Back in your undergraduate days, you probably learned that electrons are negative, protons are positive, and neutrons are neutral in charge. None of these "things" has real substance being instead a "bundle" of something that we call energy. The nucleus of the atom we now know is made up of many other particles, all of which have strange properties. The means of discovering sub-atomic particles is to cause high-energy collisions between atoms. As the 20th century drew to a close physicists had a pretty good grasp of the insubstantial constituents of the sub-atomic world, and mathematics had progressed to the point where the forces that operate in the sub-atomic world were reasonably well understood. Events where Quanta behavior are observed, and there are some, render results that are baffling.

I'll give here only one example, and leave it to you the reader to find others. You have a box divided into two sections with a small hole in it. When you introduce one photon into the box it will go through the hole in a straight line casting a single spot on the opposite wall. That's reasonable, right? Now we put a second hole in the dividing wall and release two photons. What do we get? Two light spots on the opposite wall? Wrong. What you get is an interference pattern. What if you only introduce one indivisible photon? One spot, or two? Both are wrong, you still get an interference pattern. Its as if the photon behaves in accordance with all the probabilities available. Now I know that doesn't make a whole lot of sense to those who live in a world where only one probability path at a time is possible. Welcome to the Quantum World.

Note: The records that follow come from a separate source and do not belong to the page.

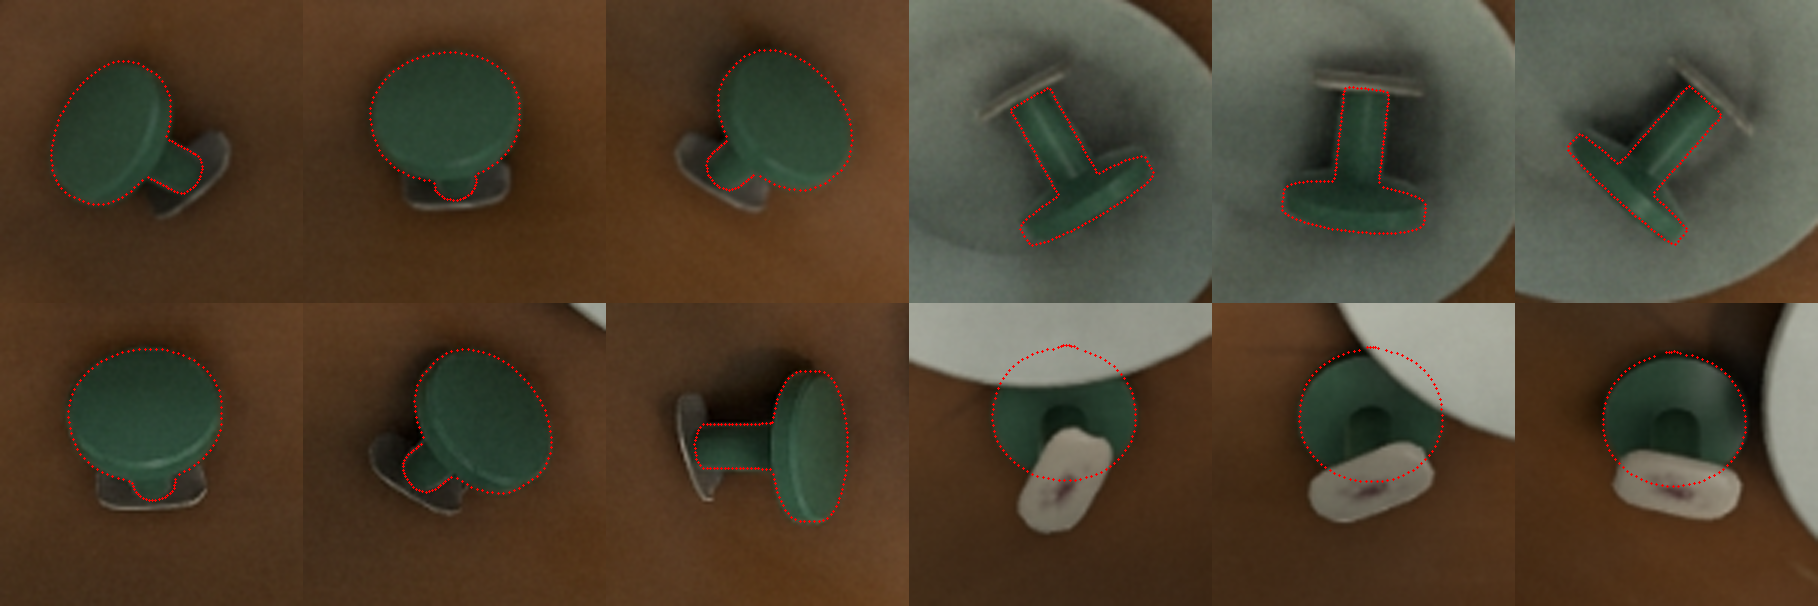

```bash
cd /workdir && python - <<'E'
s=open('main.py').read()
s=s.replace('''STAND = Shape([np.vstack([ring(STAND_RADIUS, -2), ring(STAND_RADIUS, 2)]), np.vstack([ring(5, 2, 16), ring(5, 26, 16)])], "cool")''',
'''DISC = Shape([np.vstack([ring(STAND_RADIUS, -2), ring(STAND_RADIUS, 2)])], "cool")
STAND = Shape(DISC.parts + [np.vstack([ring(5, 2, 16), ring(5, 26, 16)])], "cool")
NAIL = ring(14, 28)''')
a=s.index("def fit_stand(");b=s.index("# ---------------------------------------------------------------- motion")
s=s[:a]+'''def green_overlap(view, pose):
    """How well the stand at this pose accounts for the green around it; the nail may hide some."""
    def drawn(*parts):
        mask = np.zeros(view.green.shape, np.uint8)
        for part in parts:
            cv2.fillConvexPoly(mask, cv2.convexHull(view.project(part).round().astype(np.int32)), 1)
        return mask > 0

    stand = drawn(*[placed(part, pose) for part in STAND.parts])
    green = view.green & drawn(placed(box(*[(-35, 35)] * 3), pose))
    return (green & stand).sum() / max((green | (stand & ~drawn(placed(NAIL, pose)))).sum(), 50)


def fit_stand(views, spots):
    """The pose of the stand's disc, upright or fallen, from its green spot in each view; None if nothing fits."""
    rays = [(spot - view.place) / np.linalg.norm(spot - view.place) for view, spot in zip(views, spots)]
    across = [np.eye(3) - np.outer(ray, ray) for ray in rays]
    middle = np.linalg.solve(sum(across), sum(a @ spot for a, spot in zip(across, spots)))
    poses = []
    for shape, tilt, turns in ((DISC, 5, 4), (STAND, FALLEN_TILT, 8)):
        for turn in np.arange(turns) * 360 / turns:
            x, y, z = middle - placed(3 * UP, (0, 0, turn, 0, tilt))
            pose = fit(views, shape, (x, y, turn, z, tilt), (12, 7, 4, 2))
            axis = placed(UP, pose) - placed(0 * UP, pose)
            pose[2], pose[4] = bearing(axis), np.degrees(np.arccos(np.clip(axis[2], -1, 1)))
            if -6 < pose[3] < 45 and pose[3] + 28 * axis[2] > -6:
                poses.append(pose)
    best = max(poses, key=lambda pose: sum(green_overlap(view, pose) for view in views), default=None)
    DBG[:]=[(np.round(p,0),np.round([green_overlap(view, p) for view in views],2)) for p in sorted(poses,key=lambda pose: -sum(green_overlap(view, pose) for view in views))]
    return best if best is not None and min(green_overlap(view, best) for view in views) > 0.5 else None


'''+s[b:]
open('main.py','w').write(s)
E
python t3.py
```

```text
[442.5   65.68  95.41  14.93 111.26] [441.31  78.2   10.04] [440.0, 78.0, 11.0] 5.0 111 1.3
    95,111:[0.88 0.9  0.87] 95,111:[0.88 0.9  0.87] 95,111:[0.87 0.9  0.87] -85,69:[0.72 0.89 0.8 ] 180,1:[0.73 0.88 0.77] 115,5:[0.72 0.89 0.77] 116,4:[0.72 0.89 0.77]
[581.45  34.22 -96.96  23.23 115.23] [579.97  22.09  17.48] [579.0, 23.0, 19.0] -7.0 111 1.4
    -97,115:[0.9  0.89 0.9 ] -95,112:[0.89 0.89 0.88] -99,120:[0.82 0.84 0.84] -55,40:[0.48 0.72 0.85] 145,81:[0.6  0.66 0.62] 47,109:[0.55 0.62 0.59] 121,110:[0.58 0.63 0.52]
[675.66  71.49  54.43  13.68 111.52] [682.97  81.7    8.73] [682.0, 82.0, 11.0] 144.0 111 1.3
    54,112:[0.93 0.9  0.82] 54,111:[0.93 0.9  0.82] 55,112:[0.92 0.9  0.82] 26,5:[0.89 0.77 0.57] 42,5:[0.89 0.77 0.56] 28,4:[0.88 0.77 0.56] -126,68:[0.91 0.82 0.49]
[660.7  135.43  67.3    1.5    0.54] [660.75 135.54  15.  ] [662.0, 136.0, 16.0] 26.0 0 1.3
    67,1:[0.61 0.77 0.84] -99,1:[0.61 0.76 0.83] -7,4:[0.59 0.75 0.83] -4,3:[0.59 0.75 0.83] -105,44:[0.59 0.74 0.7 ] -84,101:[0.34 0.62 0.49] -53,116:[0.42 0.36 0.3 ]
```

Einstein's physics have provided a wonderful and accurate description of how the macroscopic universe operates. Using Einstein's equations, plus the work done by his able successors, we can predict pretty well what effects to expect given a cause. Unfortunately, the laws that govern the macroscopic universe do not appear to apply to the extreme microscopic universe. At very small scales, Quantum Physics/Theory has proven to be just as accurate in describing what happens and giving us tentative reasons why things happen as conventional physics are when applied to the macroscopic universe. The Holy Grail of modern mathematics and physics is to find the Unified Field Theory, or the Theory that Explains Everything. We expect elegance, we expect that ultimately a single set of equations will reconcile the physics of the very large with the physics of the very small. That is the task of current work in Quantum Theory.

Currently folks are working at levels that are almost unbelievably small and insubstantial. This is the Plank Scale. To help you visualize how small this is, imagine that one Plank Unit is about the size of a full grown oak tree. Relative to our scale of things, that oak tree would be much, much smaller than the distance from Albuquerque to the most distant "edge" of the universe. What exists at this miniscule scale, and why should we care? Well, theorist hope to find in that of the almost infinitely small the fundamental laws that govern everything. At this very small scale, we believe that "things" are made up of multidimensional figures, that interact in strange ways. It is impossible to imagine how multidimensional "things" interact because all we know are four dimensions, but mathematics can and does work. It's just that no one has been able to figure out how to test the mathematics and their predictions about what happens in such a foreign "place/time/direction".

O.K., that should get you started. However, if you aren't a teenage math prodigy, its probably too late and too difficult to really understand. Oh, how I wish that I could follow the equations that are being worked on today. One of my dear friends, and Grad School companions, is one of those guys who are thinking this stuff through. Bob was one of the bright boys at JPL, but now he's waiting around to die of a bad heart. "Don't write anymore", he's said, "I want to use what time I have left to work on some mathematical problems".